新道路的開闢往往代表著先行者的經驗和教訓。當下,經濟與政治的發展下,人們的生活方式越來越多元。這是一個自由包容的時代,科技日新月異,每一個年輕人都能有更開闊的國際視野和更開放的思想。“打破循規蹈矩,感於突破傳統”,人人都在新世紀追求著新的肆意與新鮮。他們對於生活有更加獨特的見解,不隨大流,感於為自己而活。

忘記了那個純真傳統年代的,是時間;一遍遍回味黃金歲月的,是活躍在上個世紀的“元老”們。

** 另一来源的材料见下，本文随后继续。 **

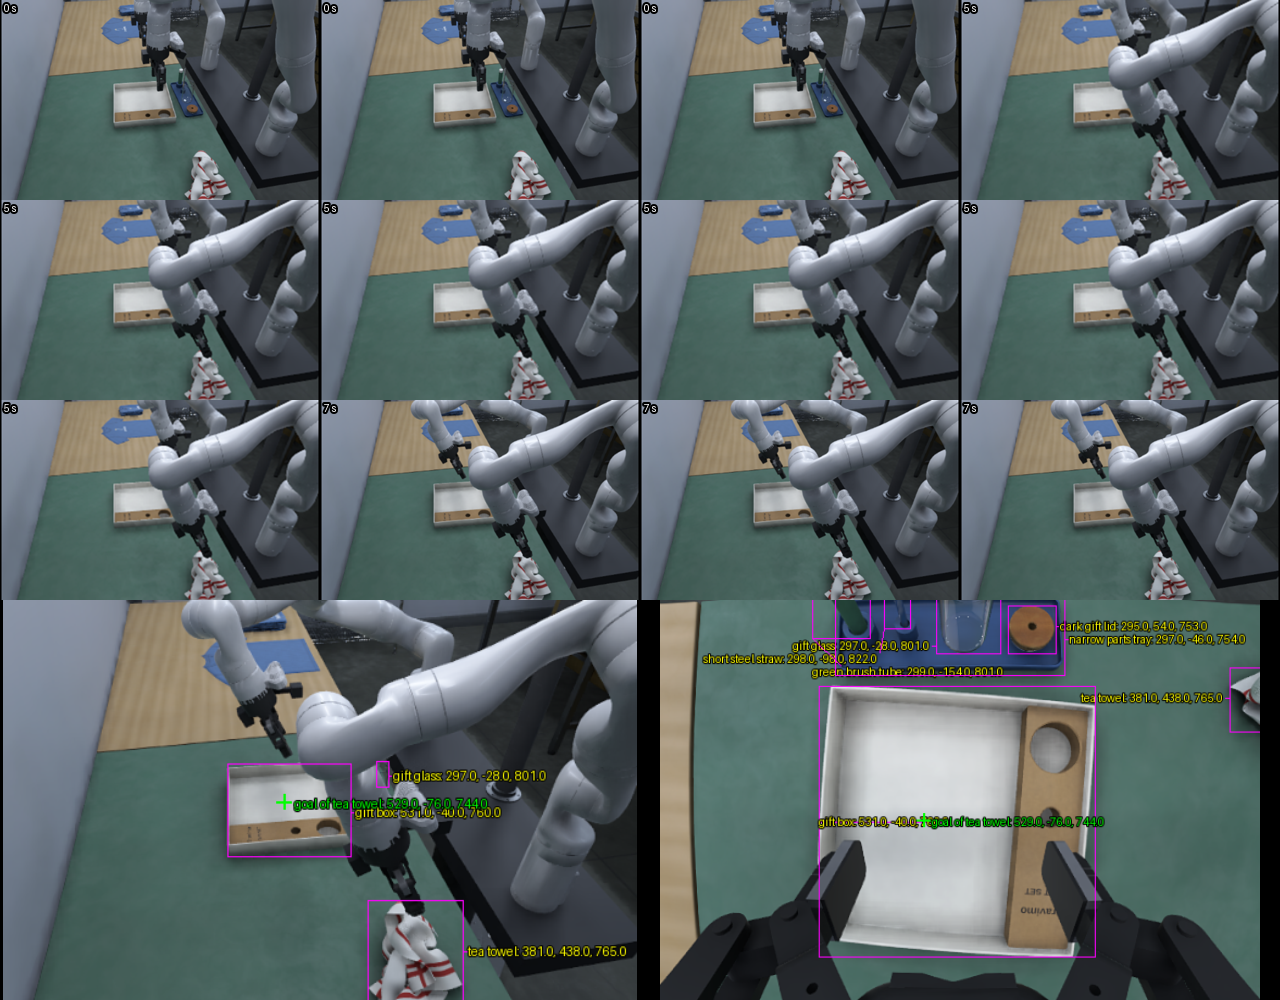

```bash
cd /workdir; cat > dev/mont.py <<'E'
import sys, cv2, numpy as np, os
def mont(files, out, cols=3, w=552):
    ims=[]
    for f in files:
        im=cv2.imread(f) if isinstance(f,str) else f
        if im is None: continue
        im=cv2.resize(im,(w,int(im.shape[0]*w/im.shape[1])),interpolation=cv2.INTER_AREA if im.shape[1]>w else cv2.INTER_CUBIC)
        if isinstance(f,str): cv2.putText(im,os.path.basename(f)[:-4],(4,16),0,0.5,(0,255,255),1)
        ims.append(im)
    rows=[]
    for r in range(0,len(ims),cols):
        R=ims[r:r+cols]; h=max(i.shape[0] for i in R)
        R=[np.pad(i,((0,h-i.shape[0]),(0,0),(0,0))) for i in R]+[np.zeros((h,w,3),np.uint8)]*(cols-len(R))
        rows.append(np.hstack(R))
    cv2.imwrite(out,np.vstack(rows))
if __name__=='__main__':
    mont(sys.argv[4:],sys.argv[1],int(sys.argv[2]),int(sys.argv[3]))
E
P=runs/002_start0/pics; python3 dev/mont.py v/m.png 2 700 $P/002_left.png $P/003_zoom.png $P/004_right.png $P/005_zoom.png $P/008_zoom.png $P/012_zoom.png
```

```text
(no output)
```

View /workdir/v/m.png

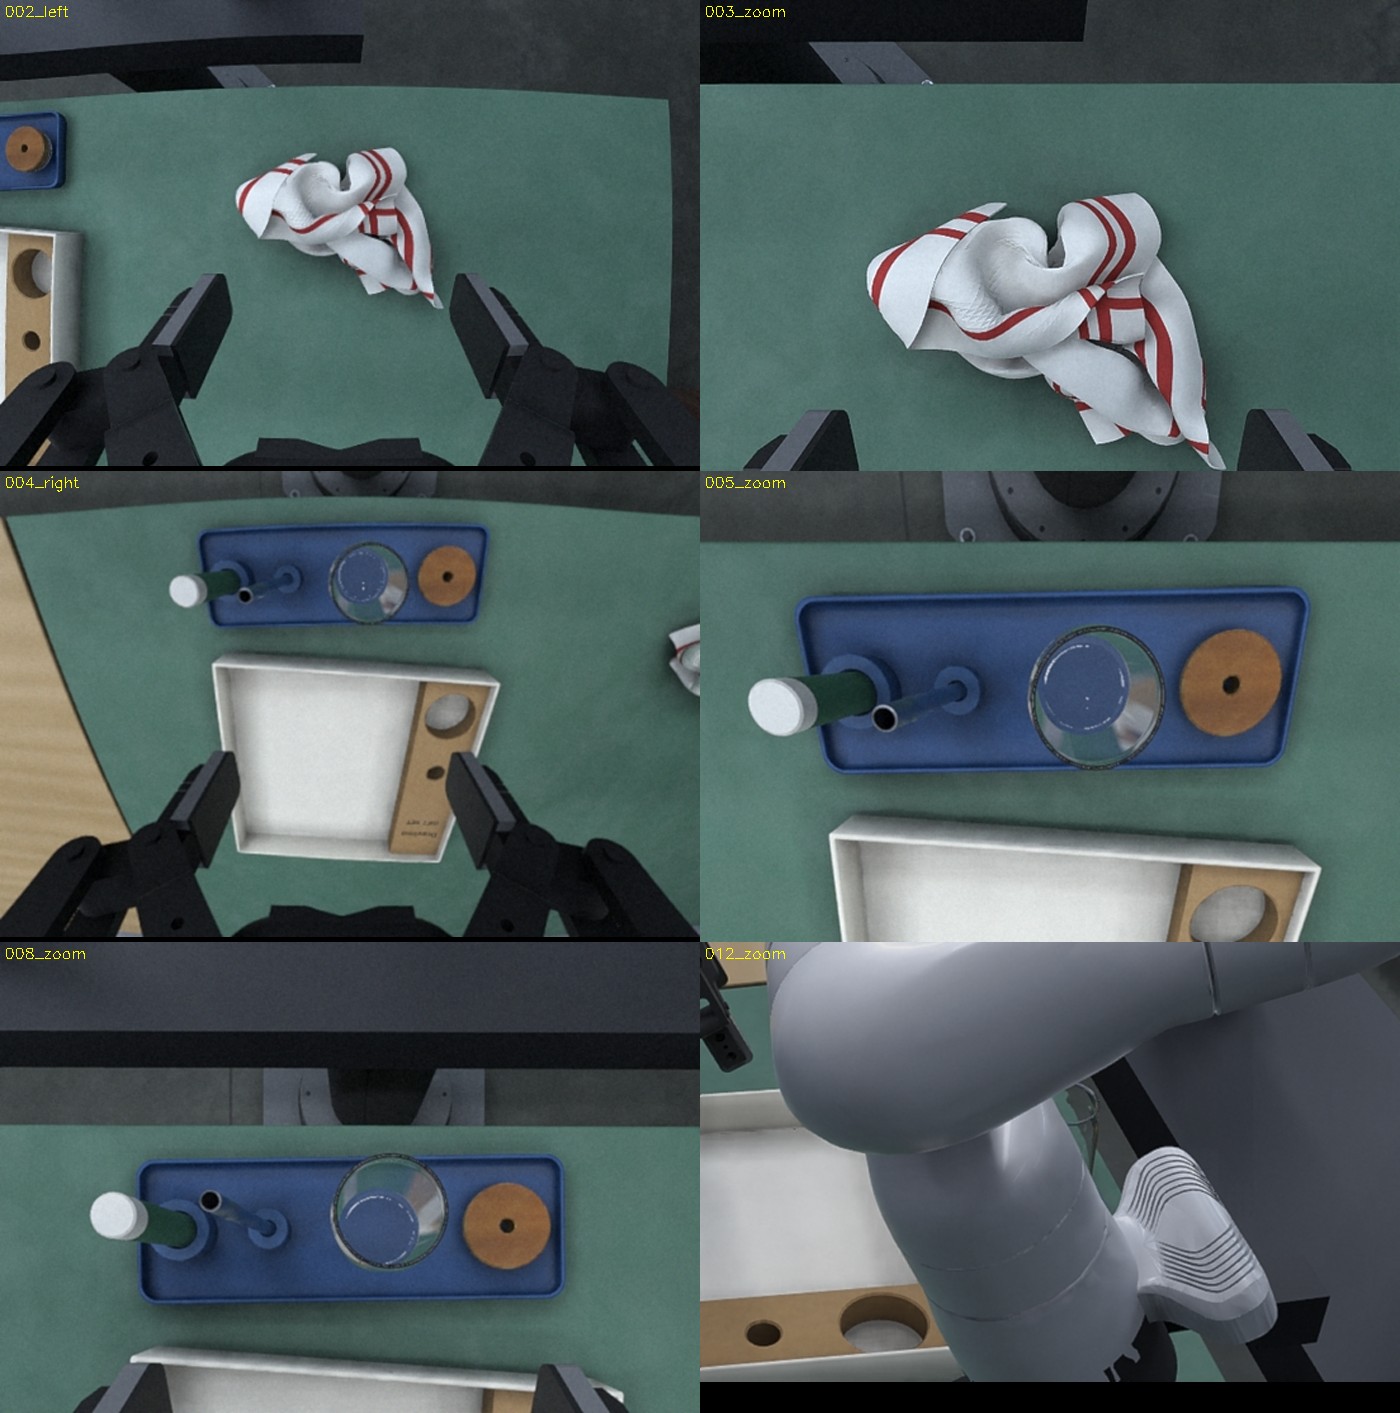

時代交給他們的任務已經被完成,是時候退出歷史的舞臺了,但是我們也將永遠銘記那段歲月。在我們接過歷史任務的接力棒時,附著其上的斑駁痕漬,流淌其中的無畏勇氣,探索時代的迷濛,會久久被人銘記,在各式的舞臺上重新上演,帶給人無窮的感動。

膠片承載了一代人對於時代的回憶。在上個世紀那個物質與精神極度匱乏的時代,乘著電影藝術的翅膀,男女老少盡情暢享新時代的美好光景。時光荏苒,年少不再,“苦日子”似乎已經被掃進垃圾堆,但那質樸的人性和熠熠生輝的奮進時光,也被喧囂和浮躁慢慢淹沒。

電影中的那個年代承載了太多過往,無數人在上個世紀中華的舞臺上爭相亮相。低估或巔峰,沉重或希望,回憶像是刻印在基因中無法抹去。但對於曾生活在上個世紀的張藝謀來說,《一秒鐘》是他寫給自己的情書,是他在回憶自己的青春歲月。電影中的每一秒都讓他綻放和充實,也是他生命中的每一秒。

獻上“一秒鐘”的電影,致敬那段樸實的“黃金歲月”。